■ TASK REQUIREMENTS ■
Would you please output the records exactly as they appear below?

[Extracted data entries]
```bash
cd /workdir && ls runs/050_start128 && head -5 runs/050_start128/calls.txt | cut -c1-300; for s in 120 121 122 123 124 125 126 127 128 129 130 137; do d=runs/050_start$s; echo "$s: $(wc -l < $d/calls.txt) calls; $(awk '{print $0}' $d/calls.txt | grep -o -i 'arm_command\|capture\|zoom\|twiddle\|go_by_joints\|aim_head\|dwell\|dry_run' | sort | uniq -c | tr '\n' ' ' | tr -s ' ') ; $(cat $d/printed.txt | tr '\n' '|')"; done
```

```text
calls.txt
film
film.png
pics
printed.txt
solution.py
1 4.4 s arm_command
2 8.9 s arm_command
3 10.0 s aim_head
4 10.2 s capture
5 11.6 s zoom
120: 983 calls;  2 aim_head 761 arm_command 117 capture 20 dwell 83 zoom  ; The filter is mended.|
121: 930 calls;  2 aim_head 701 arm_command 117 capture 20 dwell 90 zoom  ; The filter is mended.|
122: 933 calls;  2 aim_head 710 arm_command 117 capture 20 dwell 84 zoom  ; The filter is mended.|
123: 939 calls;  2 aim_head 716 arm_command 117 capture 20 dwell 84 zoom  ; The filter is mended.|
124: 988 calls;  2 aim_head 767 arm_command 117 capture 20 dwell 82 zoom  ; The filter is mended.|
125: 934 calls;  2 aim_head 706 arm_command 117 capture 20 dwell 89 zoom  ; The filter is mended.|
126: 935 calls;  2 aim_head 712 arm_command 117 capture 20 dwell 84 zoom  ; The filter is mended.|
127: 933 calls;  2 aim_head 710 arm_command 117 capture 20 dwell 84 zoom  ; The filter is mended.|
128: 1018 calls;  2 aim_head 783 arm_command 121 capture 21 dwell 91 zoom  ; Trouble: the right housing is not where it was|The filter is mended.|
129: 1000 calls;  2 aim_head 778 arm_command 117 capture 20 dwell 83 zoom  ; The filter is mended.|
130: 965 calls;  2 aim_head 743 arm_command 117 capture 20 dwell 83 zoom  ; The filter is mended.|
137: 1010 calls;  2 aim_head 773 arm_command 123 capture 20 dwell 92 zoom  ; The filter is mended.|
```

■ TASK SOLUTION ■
```bash
cd /workdir && ls runs/050_start128 && head -5 runs/050_start128/calls.txt | cut -c1-300; for s in 120 121 122 123 124 125 126 127 128 129 130 137; do d=runs/050_start$s; echo "$s: $(wc -l < $d/calls.txt) calls; $(awk '{print $0}' $d/calls.txt | grep -o -i 'arm_command\|capture\|zoom\|twiddle\|go_by_joints\|aim_head\|dwell\|dry_run' | sort | uniq -c | tr '\n' ' ' | tr -s ' ') ; $(cat $d/printed.txt | tr '\n' '|')"; done
```

```text
calls.txt
film
film.png
pics
printed.txt
solution.py
1 4.4 s arm_command
2 8.9 s arm_command
3 10.0 s aim_head
4 10.2 s capture
5 11.6 s zoom
120: 983 calls;  2 aim_head 761 arm_command 117 capture 20 dwell 83 zoom  ; The filter is mended.|
121: 930 calls;  2 aim_head 701 arm_command 117 capture 20 dwell 90 zoom  ; The filter is mended.|
122: 933 calls;  2 aim_head 710 arm_command 117 capture 20 dwell 84 zoom  ; The filter is mended.|
123: 939 calls;  2 aim_head 716 arm_command 117 capture 20 dwell 84 zoom  ; The filter is mended.|
124: 988 calls;  2 aim_head 767 arm_command 117 capture 20 dwell 82 zoom  ; The filter is mended.|
125: 934 calls;  2 aim_head 706 arm_command 117 capture 20 dwell 89 zoom  ; The filter is mended.|
126: 935 calls;  2 aim_head 712 arm_command 117 capture 20 dwell 84 zoom  ; The filter is mended.|
127: 933 calls;  2 aim_head 710 arm_command 117 capture 20 dwell 84 zoom  ; The filter is mended.|
128: 1018 calls;  2 aim_head 783 arm_command 121 capture 21 dwell 91 zoom  ; Trouble: the right housing is not where it was|The filter is mended.|
129: 1000 calls;  2 aim_head 778 arm_command 117 capture 20 dwell 83 zoom  ; The filter is mended.|
130: 965 calls;  2 aim_head 743 arm_command 117 capture 20 dwell 83 zoom  ; The filter is mended.|
137: 1010 calls;  2 aim_head 773 arm_command 123 capture 20 dwell 92 zoom  ; The filter is mended.|
```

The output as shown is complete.